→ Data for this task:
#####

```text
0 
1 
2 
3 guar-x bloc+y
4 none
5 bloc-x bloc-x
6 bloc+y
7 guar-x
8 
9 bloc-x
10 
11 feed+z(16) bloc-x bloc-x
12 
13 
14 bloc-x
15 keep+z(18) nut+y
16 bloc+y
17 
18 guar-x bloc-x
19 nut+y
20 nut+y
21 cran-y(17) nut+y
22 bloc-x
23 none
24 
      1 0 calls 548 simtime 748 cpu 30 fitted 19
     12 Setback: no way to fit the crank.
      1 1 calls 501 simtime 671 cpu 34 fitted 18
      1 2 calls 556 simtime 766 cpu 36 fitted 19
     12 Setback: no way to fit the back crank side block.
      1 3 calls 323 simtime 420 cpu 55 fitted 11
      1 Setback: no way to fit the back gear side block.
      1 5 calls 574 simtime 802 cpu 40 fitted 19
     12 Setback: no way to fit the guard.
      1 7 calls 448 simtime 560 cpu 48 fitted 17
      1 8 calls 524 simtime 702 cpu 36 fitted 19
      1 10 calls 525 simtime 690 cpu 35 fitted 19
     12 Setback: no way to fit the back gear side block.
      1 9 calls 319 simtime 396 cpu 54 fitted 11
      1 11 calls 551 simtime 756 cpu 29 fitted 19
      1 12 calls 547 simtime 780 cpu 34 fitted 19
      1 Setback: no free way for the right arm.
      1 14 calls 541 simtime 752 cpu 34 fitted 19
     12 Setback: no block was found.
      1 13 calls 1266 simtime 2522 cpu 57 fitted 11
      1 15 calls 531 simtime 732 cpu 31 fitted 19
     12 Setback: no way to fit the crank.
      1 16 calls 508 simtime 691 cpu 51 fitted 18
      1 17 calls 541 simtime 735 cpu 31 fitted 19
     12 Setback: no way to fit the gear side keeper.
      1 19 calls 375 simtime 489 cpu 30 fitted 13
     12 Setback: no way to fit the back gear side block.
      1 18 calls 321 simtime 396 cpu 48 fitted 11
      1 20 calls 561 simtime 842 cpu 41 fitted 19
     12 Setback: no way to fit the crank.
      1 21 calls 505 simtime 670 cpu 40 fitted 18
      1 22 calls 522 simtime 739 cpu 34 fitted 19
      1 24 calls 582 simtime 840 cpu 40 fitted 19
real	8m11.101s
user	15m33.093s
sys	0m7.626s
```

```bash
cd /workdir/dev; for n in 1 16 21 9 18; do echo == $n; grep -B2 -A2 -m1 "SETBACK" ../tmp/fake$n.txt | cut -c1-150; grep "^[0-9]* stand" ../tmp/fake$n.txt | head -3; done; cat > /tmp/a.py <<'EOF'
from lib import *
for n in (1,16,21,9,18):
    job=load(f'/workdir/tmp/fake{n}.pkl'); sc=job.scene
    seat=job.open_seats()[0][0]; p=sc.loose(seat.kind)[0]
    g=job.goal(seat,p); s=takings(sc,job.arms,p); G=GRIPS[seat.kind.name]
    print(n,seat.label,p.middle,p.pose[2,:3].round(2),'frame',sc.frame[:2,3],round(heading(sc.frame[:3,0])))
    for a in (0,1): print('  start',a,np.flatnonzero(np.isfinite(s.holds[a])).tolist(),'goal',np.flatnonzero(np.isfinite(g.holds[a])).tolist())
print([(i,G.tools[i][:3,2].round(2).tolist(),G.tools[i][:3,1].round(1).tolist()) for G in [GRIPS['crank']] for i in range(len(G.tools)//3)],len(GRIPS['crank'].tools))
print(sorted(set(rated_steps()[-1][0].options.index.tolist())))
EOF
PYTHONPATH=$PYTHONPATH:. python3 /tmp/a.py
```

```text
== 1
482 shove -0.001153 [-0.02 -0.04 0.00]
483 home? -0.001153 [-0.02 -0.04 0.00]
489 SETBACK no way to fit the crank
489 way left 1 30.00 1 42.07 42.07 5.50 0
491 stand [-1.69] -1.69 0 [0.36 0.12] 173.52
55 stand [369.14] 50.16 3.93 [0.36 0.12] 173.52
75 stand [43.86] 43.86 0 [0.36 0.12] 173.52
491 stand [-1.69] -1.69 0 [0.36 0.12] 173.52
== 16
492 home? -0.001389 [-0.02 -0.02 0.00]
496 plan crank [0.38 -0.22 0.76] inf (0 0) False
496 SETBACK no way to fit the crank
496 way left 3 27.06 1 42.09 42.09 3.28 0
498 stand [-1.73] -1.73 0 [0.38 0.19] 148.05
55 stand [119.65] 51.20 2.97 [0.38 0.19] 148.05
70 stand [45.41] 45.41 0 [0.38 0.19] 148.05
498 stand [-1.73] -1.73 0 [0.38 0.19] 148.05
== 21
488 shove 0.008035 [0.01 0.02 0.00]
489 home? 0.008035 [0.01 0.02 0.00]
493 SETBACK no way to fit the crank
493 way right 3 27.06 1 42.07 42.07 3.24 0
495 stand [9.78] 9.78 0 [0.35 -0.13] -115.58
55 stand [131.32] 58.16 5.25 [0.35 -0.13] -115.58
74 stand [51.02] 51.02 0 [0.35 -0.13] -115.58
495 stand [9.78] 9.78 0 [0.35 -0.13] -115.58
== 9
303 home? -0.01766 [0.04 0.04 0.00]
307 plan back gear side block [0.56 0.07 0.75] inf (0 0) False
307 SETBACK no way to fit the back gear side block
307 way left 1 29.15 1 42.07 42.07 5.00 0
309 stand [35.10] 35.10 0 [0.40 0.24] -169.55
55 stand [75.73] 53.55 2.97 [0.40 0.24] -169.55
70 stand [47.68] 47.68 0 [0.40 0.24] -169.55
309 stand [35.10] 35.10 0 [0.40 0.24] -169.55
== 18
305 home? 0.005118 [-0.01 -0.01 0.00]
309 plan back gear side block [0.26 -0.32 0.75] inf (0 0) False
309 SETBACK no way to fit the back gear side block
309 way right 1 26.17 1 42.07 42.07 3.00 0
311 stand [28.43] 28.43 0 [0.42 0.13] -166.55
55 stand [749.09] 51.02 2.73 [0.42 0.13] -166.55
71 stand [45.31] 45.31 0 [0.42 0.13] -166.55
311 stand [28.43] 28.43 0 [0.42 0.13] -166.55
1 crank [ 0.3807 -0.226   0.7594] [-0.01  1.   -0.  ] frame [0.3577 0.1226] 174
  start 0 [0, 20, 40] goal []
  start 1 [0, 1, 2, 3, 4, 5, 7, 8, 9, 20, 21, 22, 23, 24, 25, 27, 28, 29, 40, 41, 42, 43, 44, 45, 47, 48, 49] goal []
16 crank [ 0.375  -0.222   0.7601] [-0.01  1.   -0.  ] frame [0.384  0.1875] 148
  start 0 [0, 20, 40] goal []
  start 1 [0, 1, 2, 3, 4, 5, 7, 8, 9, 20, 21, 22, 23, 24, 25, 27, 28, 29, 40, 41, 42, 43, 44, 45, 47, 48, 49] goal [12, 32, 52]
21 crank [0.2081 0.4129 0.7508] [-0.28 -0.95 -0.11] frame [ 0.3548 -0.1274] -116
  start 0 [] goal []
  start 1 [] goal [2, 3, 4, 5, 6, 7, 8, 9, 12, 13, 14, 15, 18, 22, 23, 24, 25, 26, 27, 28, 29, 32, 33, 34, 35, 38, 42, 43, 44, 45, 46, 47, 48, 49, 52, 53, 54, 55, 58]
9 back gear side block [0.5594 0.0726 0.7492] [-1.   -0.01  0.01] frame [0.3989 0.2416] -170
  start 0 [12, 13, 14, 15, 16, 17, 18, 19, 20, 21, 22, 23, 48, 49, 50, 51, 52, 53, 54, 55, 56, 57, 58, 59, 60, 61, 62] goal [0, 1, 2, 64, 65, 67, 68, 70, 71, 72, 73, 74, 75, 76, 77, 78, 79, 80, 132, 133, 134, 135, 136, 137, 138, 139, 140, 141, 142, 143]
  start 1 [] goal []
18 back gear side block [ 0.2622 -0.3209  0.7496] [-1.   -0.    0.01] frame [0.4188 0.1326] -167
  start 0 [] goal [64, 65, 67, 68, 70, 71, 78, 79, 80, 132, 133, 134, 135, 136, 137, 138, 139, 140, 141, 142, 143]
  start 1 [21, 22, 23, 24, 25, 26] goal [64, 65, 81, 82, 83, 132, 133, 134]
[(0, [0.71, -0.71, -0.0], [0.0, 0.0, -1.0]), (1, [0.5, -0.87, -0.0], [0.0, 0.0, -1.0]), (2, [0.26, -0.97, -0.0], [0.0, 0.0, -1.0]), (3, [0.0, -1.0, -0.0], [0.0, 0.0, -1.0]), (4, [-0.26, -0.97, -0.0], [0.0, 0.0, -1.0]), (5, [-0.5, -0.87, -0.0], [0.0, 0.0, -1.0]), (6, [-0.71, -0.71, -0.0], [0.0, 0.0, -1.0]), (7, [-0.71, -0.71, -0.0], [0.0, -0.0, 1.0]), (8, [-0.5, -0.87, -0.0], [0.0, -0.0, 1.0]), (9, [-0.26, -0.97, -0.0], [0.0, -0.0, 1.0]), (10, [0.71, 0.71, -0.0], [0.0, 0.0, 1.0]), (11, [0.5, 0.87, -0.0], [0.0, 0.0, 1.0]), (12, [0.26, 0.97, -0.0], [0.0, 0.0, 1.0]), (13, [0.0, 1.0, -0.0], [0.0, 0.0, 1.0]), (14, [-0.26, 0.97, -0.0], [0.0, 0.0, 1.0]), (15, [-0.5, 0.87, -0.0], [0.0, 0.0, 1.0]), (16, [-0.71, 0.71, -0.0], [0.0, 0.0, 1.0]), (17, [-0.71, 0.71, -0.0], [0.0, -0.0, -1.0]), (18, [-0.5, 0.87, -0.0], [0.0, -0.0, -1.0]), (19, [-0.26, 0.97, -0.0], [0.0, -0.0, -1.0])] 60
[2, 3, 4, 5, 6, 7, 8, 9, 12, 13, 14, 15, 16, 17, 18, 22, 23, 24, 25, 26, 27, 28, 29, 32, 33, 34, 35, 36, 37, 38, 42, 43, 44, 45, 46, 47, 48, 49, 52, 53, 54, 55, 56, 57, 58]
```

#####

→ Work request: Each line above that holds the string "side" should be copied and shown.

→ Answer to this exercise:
     12 Setback: no way to fit the back crank side block.
      1 Setback: no way to fit the back gear side block.
     12 Setback: no way to fit the back gear side block.
     12 Setback: no way to fit the gear side keeper.
     12 Setback: no way to fit the back gear side block.
307 plan back gear side block [0.56 0.07 0.75] inf (0 0) False
307 SETBACK no way to fit the back gear side block
309 plan back gear side block [0.26 -0.32 0.75] inf (0 0) False
309 SETBACK no way to fit the back gear side block
9 back gear side block [0.5594 0.0726 0.7492] [-1.   -0.01  0.01] frame [0.3989 0.2416] -170
18 back gear side block [ 0.2622 -0.3209  0.7496] [-1.   -0.    0.01] frame [0.4188 0.1326] -167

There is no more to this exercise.